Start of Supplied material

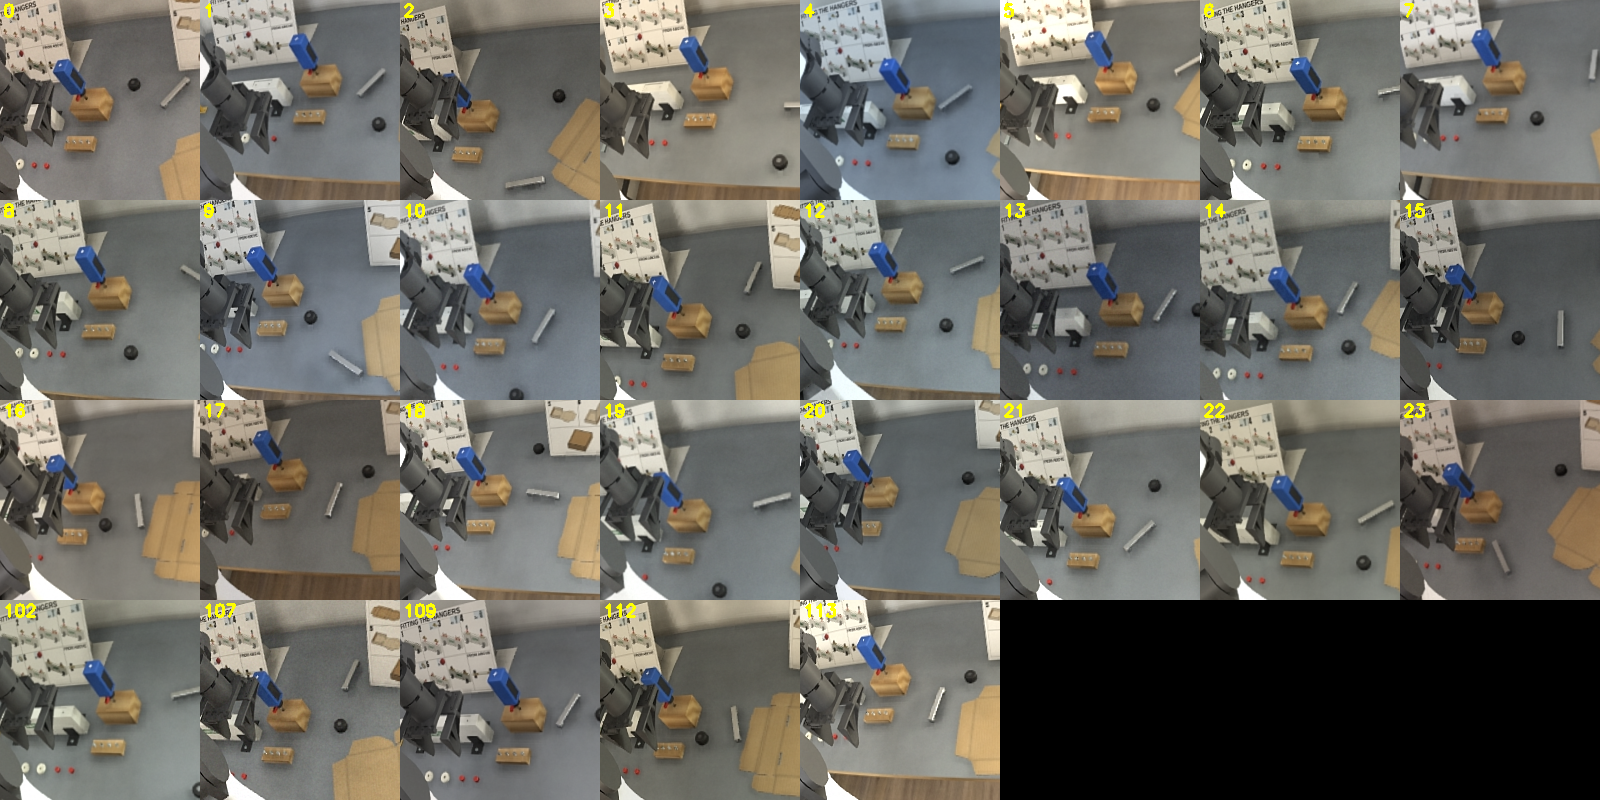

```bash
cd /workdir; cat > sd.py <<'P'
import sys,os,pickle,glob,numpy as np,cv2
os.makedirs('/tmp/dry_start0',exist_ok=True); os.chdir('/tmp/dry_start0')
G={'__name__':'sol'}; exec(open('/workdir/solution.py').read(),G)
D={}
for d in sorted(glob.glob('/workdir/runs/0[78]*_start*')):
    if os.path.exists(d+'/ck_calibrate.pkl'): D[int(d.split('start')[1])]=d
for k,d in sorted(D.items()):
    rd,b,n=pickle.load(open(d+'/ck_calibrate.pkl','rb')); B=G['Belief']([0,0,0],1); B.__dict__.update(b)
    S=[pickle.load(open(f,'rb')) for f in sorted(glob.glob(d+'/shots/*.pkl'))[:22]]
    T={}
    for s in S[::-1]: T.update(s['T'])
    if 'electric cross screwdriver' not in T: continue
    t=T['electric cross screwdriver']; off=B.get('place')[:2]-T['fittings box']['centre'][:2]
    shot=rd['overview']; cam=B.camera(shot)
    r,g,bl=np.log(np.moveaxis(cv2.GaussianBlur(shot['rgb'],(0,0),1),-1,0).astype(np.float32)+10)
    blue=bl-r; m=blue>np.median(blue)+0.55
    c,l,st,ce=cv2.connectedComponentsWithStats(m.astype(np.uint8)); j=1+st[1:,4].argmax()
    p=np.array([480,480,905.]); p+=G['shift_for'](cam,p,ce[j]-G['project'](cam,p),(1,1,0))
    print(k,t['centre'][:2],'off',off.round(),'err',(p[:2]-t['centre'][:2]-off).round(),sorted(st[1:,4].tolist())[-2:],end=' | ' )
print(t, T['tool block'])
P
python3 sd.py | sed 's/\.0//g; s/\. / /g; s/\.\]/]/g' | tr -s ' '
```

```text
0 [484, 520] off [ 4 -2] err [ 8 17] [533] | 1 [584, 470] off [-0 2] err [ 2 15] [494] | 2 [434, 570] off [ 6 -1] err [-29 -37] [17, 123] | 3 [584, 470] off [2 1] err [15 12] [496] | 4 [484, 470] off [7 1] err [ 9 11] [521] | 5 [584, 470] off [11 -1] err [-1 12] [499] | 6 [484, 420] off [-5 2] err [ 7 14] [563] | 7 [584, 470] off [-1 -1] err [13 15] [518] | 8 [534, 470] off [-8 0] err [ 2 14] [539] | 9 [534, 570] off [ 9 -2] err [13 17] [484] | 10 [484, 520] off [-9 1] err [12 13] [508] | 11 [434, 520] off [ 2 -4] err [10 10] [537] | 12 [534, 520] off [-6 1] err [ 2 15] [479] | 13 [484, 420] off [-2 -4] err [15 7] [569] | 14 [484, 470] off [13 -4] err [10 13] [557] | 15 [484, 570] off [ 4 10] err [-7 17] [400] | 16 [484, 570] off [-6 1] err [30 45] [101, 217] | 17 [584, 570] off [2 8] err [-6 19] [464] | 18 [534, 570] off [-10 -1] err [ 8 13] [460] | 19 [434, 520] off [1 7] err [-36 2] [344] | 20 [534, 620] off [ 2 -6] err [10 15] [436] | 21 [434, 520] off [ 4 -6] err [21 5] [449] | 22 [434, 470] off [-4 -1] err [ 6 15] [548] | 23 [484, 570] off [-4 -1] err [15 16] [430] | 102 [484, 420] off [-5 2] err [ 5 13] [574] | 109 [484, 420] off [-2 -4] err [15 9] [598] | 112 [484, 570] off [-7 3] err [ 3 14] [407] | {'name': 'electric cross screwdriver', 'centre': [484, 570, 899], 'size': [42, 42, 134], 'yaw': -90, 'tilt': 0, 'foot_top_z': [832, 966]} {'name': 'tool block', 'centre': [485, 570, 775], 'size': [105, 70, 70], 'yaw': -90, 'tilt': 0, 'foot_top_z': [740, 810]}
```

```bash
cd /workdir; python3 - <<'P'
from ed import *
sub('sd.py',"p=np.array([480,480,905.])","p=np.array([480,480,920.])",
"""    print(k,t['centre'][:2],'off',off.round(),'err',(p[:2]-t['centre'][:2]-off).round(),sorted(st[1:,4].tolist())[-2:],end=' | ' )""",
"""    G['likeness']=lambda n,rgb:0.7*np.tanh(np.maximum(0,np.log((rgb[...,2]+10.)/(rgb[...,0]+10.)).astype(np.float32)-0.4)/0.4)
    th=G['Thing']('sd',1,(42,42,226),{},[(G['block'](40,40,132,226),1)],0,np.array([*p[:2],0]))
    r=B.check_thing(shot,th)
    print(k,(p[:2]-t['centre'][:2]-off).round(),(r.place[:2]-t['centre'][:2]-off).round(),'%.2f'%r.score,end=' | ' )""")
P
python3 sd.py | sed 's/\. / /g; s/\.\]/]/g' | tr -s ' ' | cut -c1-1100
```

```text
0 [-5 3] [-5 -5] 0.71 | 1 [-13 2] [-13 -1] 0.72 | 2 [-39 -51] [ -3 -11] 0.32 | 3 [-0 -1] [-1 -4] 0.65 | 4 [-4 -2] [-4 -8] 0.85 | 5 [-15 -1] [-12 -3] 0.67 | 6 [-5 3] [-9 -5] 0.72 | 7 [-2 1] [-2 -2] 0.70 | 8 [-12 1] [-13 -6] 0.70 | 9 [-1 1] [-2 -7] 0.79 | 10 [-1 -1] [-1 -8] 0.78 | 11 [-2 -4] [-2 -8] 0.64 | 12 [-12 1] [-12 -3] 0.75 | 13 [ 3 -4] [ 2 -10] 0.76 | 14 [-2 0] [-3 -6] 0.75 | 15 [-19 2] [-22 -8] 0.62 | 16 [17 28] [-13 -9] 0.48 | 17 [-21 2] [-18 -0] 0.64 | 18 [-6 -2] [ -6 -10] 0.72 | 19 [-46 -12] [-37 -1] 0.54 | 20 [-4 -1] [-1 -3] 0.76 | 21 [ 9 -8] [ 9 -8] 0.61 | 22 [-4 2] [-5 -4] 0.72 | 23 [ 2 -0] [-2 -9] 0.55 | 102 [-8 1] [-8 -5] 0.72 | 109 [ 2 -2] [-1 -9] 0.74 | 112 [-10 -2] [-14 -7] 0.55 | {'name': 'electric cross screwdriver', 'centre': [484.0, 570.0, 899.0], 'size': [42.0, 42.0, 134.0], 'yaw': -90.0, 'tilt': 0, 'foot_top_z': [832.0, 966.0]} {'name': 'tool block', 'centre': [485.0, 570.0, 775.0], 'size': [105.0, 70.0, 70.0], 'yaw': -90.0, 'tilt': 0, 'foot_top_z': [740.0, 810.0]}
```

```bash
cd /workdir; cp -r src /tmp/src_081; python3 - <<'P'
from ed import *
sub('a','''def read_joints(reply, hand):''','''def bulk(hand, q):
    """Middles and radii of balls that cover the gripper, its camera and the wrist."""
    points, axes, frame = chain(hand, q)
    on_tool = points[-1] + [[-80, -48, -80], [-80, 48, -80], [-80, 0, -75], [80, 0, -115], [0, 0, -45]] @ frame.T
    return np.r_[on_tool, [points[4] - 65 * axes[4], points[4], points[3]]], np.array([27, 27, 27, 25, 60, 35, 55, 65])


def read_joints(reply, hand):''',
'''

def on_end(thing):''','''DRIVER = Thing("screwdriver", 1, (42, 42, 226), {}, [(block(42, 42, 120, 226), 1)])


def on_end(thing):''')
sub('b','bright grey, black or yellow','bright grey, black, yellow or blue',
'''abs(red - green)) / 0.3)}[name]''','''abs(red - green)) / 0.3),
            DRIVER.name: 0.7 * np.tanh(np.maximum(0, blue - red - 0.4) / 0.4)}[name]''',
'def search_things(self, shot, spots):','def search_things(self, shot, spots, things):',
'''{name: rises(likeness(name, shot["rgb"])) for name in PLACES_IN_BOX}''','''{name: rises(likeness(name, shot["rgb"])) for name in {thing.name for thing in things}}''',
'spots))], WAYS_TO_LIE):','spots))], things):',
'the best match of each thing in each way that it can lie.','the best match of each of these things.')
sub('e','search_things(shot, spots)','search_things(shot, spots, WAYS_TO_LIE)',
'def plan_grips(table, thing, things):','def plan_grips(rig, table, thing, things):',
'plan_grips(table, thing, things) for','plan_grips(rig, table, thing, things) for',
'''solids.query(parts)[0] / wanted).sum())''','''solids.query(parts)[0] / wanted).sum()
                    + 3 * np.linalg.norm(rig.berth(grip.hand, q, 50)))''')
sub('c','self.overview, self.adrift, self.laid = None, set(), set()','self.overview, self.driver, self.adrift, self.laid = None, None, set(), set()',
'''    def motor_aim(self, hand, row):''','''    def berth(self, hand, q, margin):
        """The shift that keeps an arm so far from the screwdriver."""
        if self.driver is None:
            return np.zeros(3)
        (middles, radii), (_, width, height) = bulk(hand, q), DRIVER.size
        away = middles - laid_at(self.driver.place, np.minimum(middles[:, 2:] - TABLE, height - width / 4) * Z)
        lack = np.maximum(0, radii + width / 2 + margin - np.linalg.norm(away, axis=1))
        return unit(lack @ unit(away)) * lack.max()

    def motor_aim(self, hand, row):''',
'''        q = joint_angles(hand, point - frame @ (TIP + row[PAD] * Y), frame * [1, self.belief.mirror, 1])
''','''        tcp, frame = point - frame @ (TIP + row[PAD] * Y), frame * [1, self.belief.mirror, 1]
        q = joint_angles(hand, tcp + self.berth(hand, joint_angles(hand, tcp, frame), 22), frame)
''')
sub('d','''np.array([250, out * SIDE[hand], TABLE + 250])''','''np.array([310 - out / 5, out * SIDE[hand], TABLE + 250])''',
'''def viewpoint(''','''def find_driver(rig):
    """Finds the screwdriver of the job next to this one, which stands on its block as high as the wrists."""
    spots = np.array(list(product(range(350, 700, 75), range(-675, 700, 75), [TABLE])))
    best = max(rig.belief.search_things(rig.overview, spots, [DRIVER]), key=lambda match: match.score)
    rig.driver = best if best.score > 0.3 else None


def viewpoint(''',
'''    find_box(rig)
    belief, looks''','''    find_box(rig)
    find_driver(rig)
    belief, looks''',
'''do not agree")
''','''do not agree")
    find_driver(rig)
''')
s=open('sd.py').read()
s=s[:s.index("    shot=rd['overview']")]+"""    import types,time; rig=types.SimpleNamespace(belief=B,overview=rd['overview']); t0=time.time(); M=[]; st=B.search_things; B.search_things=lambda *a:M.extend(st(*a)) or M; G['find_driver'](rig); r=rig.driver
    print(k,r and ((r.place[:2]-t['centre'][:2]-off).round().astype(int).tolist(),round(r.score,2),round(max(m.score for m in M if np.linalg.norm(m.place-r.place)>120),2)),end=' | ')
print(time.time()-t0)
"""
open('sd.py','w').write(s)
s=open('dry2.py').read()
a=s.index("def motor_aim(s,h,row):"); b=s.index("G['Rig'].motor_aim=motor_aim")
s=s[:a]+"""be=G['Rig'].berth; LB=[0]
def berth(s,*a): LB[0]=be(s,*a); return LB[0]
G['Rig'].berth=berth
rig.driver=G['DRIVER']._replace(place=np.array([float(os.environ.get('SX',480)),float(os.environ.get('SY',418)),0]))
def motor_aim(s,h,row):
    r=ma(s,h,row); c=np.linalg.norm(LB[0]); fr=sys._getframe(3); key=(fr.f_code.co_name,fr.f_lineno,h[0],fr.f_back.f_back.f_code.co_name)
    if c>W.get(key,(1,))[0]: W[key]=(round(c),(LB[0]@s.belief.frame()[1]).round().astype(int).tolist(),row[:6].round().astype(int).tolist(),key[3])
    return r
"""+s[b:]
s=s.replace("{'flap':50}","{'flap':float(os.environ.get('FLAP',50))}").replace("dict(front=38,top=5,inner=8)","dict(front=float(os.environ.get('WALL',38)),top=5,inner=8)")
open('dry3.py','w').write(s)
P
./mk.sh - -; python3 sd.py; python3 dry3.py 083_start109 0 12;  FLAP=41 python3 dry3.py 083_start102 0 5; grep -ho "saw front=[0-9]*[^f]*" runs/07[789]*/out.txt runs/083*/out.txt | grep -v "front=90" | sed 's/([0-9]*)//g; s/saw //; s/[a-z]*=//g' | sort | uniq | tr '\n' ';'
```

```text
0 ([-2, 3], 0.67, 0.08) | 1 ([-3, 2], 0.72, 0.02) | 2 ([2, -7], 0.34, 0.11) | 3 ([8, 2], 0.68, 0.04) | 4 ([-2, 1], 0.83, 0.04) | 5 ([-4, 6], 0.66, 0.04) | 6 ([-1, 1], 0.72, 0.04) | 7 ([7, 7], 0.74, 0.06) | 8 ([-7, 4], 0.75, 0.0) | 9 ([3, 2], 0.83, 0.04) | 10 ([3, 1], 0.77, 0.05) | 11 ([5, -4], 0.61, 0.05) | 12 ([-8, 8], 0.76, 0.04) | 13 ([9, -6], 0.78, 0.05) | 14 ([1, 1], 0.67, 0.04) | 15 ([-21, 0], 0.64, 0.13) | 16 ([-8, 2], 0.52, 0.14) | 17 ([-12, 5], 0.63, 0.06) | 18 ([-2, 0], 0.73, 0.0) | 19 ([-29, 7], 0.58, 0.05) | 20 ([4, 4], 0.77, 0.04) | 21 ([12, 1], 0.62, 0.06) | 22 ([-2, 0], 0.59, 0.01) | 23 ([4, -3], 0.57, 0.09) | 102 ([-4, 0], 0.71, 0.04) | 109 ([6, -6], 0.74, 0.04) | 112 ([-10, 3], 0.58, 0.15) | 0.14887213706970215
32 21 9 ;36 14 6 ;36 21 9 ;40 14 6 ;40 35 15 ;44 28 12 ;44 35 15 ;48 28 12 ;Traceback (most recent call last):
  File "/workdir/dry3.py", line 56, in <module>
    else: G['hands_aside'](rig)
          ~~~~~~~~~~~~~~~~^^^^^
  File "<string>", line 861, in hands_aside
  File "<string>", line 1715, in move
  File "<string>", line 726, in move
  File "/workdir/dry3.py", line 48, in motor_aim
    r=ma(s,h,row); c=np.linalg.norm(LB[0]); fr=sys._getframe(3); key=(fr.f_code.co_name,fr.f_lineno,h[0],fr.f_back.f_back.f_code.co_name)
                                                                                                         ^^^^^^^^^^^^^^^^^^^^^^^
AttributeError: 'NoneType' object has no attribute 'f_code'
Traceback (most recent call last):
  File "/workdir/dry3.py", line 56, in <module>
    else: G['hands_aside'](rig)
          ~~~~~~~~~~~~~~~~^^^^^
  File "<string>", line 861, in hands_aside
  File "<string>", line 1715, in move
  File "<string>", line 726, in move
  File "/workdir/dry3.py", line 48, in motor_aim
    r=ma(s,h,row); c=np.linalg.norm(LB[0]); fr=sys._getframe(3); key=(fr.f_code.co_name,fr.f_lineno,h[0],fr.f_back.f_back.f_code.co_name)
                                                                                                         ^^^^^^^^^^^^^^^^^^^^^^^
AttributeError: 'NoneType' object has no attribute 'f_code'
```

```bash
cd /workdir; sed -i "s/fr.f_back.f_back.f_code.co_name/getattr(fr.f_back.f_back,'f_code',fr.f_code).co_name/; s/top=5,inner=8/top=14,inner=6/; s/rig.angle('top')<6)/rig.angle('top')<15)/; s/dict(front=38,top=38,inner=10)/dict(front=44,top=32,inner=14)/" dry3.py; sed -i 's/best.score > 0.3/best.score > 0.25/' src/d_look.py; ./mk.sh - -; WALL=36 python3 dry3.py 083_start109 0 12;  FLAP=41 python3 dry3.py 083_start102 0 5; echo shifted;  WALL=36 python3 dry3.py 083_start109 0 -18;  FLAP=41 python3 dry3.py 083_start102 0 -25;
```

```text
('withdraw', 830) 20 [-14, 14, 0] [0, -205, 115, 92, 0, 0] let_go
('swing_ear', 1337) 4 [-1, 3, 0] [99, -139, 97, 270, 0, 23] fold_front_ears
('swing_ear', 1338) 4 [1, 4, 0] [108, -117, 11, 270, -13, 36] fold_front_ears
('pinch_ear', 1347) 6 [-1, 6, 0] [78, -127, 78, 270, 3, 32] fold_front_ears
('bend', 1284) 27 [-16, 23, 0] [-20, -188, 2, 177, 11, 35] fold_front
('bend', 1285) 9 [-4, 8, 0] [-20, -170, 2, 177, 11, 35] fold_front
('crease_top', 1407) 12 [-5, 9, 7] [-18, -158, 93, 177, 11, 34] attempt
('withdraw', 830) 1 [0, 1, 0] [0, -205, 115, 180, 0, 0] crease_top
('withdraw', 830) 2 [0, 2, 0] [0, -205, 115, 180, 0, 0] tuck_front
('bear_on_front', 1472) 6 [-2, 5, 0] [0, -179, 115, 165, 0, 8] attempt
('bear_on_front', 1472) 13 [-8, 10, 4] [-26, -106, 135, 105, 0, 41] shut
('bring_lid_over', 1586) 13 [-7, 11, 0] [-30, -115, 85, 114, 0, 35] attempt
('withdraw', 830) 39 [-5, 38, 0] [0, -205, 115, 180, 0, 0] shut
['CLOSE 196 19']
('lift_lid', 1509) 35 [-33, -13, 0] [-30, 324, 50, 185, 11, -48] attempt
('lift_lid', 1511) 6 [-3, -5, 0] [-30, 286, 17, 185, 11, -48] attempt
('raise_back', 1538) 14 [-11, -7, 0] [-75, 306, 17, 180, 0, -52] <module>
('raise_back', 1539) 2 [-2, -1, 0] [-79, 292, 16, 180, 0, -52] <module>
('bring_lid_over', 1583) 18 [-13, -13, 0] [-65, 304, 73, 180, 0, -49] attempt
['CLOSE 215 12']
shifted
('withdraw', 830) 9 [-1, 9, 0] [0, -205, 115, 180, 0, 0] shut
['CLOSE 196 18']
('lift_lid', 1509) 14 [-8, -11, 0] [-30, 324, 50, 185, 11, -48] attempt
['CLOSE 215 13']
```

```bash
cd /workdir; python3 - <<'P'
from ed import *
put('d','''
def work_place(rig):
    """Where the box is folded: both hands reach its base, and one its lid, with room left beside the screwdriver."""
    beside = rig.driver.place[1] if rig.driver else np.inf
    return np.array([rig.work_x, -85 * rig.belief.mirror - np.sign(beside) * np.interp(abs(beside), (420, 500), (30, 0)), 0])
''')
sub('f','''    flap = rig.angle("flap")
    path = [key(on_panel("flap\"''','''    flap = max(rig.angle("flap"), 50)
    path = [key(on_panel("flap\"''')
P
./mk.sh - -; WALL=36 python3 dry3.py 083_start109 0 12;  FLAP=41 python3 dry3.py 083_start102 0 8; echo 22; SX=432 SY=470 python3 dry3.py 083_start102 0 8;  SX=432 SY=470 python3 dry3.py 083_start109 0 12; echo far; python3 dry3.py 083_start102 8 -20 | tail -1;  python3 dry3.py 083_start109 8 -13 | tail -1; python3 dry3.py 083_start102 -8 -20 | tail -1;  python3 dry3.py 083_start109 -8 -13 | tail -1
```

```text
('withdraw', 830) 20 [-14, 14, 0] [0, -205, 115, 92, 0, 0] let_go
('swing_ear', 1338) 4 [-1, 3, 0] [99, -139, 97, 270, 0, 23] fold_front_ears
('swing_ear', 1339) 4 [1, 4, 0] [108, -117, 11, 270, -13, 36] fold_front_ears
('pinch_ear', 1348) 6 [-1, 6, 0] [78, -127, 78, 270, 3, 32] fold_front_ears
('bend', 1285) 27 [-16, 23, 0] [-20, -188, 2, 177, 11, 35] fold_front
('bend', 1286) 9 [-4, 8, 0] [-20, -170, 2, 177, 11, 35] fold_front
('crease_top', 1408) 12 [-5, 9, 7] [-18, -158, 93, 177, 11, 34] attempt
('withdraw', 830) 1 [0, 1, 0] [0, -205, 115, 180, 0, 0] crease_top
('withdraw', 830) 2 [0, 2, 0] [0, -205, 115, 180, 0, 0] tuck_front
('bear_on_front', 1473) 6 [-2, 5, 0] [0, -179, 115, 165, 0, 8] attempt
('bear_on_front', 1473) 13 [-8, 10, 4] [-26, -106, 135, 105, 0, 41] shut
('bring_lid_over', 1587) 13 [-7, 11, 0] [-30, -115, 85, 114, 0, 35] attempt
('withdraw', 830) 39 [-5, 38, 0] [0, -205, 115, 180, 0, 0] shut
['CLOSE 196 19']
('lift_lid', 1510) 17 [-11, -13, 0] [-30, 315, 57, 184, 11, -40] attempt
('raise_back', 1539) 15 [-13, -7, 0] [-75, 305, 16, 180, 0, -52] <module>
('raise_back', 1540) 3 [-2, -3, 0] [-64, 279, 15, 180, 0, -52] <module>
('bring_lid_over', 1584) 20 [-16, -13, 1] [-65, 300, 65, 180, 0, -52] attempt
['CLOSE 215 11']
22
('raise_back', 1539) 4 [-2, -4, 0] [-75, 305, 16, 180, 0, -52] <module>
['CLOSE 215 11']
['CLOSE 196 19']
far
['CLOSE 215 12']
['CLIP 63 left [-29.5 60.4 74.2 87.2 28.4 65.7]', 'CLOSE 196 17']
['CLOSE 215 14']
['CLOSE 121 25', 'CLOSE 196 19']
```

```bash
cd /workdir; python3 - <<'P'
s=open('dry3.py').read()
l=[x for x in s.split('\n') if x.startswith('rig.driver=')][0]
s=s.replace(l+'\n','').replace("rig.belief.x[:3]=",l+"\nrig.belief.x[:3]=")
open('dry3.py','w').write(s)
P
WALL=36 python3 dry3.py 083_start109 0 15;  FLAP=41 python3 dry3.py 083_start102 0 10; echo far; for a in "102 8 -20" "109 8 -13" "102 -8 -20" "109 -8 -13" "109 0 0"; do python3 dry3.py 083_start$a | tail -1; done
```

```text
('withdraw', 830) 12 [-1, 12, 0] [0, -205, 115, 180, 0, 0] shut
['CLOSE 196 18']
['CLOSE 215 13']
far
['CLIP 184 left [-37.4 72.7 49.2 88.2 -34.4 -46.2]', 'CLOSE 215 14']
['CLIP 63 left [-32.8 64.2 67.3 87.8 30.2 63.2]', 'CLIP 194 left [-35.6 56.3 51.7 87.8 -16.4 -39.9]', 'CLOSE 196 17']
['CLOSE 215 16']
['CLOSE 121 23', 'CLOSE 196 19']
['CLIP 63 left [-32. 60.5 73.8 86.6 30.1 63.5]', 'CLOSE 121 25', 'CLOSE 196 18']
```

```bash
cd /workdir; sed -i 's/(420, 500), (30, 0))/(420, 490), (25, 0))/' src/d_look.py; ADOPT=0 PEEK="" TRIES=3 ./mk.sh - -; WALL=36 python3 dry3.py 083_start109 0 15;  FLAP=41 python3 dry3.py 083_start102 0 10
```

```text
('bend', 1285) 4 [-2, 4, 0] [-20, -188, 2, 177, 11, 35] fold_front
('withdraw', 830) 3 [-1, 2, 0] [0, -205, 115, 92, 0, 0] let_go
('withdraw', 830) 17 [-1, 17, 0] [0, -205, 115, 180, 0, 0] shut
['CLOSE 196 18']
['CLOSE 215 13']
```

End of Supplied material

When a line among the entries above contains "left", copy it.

    """Where the box is folded: both hands reach its base, and one its lid, with room left beside the screwdriver."""
['CLIP 63 left [-29.5 60.4 74.2 87.2 28.4 65.7]', 'CLOSE 196 17']
['CLIP 184 left [-37.4 72.7 49.2 88.2 -34.4 -46.2]', 'CLOSE 215 14']
['CLIP 63 left [-32.8 64.2 67.3 87.8 30.2 63.2]', 'CLIP 194 left [-35.6 56.3 51.7 87.8 -16.4 -39.9]', 'CLOSE 196 17']
['CLIP 63 left [-32. 60.5 73.8 86.6 30.1 63.5]', 'CLOSE 121 25', 'CLOSE 196 18']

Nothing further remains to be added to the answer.